The Center for Aerospace Research and Education's (CARE) extensive research activities have perhaps been most widely recognized for significant contributions to the problems associated with the aging civilian and military, aircraft and rotorcraft fleets. The studies in the discipline of mechanics of solids, structures, and materials, have been major thrust areas and involve the analysis and synthesis of low-mass structures, keeping in mind their strength, stiffness, stability, toughness, damage tolerance, longevity, and optimal life-cycle costs. Self-adaptivity and smartness of structures is also of importance.

A fundamental focus is placed on developing innovative computational methods for mechanical and aerospace engineering problems, for the near-real-time simulation of various physical phenomena of relevance in fluids, solids, structures, transport processes, and engineered materials, etc., at various length and time scales. Emphasis is placed on a diverse array of spatial discrtetization techniques, such as the weighted residual and weak solution methods, finite-difference methods, finite volume methods, finite element methods, boundary element methods, spectral methods, and the new class of meshless methods in general, and the Meshless Local Petrov-Galerkin ( MLPG) method in particular.
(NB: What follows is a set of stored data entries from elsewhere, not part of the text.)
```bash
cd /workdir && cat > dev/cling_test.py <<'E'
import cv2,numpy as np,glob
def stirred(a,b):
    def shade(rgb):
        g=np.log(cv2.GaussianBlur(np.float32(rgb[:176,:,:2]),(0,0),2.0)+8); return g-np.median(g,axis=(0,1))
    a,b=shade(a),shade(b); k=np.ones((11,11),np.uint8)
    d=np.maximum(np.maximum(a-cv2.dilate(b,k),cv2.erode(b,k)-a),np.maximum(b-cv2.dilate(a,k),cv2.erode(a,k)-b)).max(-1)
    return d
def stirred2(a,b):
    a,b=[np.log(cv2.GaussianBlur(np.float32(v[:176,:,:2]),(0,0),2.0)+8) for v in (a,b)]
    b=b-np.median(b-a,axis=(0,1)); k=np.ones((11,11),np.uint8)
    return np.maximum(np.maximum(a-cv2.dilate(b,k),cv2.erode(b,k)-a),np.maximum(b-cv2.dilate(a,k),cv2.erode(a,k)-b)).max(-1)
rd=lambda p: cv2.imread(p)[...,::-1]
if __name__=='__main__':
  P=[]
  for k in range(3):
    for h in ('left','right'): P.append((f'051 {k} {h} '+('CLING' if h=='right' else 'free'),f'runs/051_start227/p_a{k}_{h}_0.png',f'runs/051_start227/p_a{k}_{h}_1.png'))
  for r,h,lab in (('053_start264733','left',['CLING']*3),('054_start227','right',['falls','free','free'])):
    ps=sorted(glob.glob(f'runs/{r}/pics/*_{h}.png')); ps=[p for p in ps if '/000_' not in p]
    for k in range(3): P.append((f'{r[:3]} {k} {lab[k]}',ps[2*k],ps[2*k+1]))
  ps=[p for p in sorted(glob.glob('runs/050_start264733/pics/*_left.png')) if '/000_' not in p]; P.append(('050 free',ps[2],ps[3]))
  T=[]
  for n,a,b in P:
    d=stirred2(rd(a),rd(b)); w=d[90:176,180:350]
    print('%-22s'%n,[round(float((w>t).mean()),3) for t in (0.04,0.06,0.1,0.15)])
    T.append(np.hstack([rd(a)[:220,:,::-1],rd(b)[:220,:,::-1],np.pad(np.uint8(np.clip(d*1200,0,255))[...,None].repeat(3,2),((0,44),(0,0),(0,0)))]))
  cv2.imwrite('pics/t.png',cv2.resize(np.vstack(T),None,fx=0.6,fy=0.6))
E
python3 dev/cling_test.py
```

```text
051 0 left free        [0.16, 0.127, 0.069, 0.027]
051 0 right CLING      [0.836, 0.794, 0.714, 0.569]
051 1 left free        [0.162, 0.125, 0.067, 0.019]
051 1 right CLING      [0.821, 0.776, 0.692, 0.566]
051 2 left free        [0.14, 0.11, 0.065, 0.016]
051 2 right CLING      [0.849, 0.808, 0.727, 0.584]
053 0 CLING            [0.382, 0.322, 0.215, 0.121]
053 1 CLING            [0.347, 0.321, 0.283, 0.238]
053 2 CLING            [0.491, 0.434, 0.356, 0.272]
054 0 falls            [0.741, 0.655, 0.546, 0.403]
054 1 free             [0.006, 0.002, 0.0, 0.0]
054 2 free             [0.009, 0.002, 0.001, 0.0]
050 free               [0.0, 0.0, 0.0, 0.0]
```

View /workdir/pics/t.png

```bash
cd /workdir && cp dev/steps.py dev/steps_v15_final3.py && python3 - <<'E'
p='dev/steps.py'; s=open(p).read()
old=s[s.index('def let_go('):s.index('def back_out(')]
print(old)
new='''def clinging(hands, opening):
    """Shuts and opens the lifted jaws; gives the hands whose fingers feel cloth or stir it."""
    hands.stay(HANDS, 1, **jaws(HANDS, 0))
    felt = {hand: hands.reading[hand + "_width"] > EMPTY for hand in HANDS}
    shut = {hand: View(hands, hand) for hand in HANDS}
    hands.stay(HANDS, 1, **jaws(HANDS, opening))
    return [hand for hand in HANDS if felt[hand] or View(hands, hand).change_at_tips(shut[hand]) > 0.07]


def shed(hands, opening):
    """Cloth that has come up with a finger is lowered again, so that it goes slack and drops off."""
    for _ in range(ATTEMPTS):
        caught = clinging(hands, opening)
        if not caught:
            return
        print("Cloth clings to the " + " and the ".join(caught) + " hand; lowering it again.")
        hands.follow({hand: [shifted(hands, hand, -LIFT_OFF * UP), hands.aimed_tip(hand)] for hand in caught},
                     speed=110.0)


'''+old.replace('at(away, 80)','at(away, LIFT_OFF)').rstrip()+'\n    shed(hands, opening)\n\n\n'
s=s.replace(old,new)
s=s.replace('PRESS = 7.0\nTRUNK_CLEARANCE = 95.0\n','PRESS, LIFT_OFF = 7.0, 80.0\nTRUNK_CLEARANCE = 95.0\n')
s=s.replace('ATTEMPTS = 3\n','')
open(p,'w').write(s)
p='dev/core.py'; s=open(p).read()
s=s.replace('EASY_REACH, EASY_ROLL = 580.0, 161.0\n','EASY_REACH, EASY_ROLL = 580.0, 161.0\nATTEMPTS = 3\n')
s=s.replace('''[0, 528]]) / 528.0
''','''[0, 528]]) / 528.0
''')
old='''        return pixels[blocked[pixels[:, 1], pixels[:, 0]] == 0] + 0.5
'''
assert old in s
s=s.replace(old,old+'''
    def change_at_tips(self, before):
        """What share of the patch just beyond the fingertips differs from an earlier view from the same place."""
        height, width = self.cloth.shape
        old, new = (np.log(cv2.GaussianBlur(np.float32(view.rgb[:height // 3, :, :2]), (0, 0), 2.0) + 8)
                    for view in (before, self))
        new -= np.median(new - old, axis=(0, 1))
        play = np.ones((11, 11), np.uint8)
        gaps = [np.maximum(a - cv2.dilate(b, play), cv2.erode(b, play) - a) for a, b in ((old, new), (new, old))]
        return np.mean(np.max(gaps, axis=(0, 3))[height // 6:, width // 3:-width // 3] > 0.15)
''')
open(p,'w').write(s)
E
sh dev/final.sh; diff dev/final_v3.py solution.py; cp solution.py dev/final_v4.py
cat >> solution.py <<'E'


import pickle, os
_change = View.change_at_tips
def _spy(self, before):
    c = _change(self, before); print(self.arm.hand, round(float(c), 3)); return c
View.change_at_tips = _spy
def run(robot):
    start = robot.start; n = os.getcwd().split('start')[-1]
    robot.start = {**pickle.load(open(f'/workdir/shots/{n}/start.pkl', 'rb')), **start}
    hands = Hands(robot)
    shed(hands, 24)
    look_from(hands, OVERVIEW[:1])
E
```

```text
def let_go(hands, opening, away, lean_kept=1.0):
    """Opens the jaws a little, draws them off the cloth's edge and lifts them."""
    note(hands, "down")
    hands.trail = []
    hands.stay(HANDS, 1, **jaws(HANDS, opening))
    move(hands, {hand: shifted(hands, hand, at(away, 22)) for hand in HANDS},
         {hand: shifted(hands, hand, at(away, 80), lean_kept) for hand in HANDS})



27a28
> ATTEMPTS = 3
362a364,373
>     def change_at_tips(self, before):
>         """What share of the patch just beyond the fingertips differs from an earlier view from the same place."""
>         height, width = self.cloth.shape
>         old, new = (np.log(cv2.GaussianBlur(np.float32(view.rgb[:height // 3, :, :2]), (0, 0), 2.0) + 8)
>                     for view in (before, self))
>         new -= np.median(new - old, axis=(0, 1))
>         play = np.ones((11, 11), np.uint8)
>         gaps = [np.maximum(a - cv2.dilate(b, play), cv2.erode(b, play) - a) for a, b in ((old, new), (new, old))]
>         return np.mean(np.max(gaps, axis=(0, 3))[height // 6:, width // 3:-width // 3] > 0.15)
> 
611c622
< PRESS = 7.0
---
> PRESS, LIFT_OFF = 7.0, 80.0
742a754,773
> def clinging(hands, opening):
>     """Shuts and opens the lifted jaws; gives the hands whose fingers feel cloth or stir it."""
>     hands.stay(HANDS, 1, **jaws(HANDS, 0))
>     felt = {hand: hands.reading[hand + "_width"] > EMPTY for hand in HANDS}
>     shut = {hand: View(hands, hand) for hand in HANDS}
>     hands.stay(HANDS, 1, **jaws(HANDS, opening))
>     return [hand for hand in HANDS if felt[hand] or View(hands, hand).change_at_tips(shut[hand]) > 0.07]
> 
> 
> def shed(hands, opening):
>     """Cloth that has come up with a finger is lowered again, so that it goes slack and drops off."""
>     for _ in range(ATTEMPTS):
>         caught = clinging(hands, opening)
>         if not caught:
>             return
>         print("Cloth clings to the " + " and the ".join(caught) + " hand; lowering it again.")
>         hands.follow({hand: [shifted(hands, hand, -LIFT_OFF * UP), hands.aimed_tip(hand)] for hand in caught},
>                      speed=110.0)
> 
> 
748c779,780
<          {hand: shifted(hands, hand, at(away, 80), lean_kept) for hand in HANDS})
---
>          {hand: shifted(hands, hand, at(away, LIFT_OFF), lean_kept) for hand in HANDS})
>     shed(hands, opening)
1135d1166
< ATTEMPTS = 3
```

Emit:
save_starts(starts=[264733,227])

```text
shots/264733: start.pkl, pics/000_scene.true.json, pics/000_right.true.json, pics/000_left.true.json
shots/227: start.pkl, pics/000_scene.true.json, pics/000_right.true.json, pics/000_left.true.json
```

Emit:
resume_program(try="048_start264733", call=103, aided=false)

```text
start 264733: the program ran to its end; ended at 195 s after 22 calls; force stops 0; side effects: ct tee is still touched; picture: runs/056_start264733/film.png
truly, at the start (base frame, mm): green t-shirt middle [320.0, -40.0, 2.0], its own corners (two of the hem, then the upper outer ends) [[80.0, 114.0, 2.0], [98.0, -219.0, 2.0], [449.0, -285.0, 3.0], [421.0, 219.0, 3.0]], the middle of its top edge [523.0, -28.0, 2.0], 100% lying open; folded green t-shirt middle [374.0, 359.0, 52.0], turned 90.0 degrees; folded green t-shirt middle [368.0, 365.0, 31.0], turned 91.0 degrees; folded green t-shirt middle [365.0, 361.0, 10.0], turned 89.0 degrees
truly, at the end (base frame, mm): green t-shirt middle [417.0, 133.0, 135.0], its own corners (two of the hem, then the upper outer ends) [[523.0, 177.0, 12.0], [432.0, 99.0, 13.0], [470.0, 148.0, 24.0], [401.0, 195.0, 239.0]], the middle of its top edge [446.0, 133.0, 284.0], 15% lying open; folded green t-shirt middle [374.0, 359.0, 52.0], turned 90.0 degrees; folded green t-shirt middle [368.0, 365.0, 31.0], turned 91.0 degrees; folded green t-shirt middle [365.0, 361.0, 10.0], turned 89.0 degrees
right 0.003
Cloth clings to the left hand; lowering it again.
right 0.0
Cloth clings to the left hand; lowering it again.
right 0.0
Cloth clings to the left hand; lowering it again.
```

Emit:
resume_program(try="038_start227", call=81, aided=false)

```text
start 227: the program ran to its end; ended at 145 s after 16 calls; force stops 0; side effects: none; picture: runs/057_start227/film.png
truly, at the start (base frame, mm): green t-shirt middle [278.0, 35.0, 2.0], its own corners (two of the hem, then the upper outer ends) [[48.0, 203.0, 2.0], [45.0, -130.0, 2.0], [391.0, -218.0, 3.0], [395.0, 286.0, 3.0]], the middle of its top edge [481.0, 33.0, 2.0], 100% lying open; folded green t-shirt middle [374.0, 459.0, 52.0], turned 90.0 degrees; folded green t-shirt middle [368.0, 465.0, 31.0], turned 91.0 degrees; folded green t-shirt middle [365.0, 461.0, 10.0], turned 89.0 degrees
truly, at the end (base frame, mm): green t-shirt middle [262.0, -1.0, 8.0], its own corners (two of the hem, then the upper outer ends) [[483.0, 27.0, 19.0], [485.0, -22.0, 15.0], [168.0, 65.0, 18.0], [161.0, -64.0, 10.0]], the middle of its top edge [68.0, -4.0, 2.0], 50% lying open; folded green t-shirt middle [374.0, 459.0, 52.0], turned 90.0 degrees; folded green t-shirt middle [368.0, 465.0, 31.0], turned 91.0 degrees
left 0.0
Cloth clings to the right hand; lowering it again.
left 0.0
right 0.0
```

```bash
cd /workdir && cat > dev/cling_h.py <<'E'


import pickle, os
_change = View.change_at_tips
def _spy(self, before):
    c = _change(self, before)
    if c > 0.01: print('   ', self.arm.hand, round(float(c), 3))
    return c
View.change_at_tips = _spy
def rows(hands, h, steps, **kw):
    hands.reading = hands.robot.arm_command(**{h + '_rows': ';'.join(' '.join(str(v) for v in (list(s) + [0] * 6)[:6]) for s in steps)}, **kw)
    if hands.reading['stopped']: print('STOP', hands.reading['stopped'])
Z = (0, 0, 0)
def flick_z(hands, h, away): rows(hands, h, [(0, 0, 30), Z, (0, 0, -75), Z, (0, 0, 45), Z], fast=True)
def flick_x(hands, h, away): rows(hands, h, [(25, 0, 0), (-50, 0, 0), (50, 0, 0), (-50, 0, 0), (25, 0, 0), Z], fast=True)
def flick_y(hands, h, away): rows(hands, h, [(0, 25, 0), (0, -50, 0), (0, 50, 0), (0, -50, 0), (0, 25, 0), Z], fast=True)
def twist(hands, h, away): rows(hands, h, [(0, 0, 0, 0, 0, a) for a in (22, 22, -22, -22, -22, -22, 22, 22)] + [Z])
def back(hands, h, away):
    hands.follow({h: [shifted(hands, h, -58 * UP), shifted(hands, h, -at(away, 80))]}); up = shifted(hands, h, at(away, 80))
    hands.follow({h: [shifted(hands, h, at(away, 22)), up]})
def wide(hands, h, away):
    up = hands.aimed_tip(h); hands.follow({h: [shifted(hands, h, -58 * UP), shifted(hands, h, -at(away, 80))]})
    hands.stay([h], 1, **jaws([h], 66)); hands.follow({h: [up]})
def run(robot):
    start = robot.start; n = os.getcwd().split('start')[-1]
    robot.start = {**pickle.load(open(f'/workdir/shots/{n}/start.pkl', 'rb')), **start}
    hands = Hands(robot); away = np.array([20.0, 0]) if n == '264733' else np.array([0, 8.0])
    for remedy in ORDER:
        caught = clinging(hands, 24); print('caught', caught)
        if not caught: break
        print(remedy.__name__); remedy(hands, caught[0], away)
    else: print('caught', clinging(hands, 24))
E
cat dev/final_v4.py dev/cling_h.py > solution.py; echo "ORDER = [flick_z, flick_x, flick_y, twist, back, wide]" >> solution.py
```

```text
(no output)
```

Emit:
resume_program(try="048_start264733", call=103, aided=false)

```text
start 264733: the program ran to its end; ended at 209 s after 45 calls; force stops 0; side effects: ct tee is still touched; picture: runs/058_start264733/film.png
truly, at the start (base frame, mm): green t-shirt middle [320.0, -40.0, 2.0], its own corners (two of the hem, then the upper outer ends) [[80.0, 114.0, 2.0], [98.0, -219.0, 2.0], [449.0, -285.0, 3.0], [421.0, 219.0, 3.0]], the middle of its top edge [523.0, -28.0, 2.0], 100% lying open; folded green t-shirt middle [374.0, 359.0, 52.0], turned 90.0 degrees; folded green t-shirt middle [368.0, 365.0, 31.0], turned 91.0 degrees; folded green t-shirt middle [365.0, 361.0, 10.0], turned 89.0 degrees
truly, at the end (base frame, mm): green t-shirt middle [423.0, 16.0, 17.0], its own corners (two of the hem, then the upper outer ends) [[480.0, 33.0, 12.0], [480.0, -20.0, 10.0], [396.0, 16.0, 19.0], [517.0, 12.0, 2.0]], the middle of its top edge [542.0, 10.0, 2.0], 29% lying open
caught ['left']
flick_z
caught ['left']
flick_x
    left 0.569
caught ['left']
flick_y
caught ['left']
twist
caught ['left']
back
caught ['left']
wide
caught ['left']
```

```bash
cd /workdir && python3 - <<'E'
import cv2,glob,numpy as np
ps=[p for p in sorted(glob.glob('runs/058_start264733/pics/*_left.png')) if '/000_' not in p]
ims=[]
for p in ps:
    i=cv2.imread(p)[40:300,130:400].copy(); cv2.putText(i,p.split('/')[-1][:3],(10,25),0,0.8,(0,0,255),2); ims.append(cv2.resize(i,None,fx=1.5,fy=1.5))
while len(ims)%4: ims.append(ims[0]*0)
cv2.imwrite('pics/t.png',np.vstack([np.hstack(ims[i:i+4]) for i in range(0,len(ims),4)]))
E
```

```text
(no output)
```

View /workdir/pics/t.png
Multiple length scale problems involving the interplay of quantum mechanics-molecular dynamics-mesomechanics-and continuum mechanics, are of particular interest. Multi-physics problems, involving the interplay between the mechanical, electrical, chemical, thermal, and optical fields are subjects of inquiry. Also, multi-time-scale problems involving the interaction of systems governed by fast time scales, with systems governed by slower time scales, are of emerging importance in computational nano-meso-macro engineering. The study of engineered materials involves both structural as well as functional materials, with emphasis on their (nano-micro) structure-property (stength, stiffness, fracture-toughness) relationships. Metals (encompassing elastic, elastoplastic, viscoplastic, and creep behavior at large strains), high temperature ceramics, multi-functional and smart materials, fiber-reinforced composite materials, and nano-structured materials are objects of study. Nature-inspired functional and structural materials are of growing importance.

The Center for Aerospace Research and Education’s multidisciplinary vision encompasses an array of emerging science & engineering fields; where as, many of CARE’s researchers are also in collaboration with UCI’s Center for Computational Modeling in Information Technology, and the Center for Systems Engineering in Biotechnology.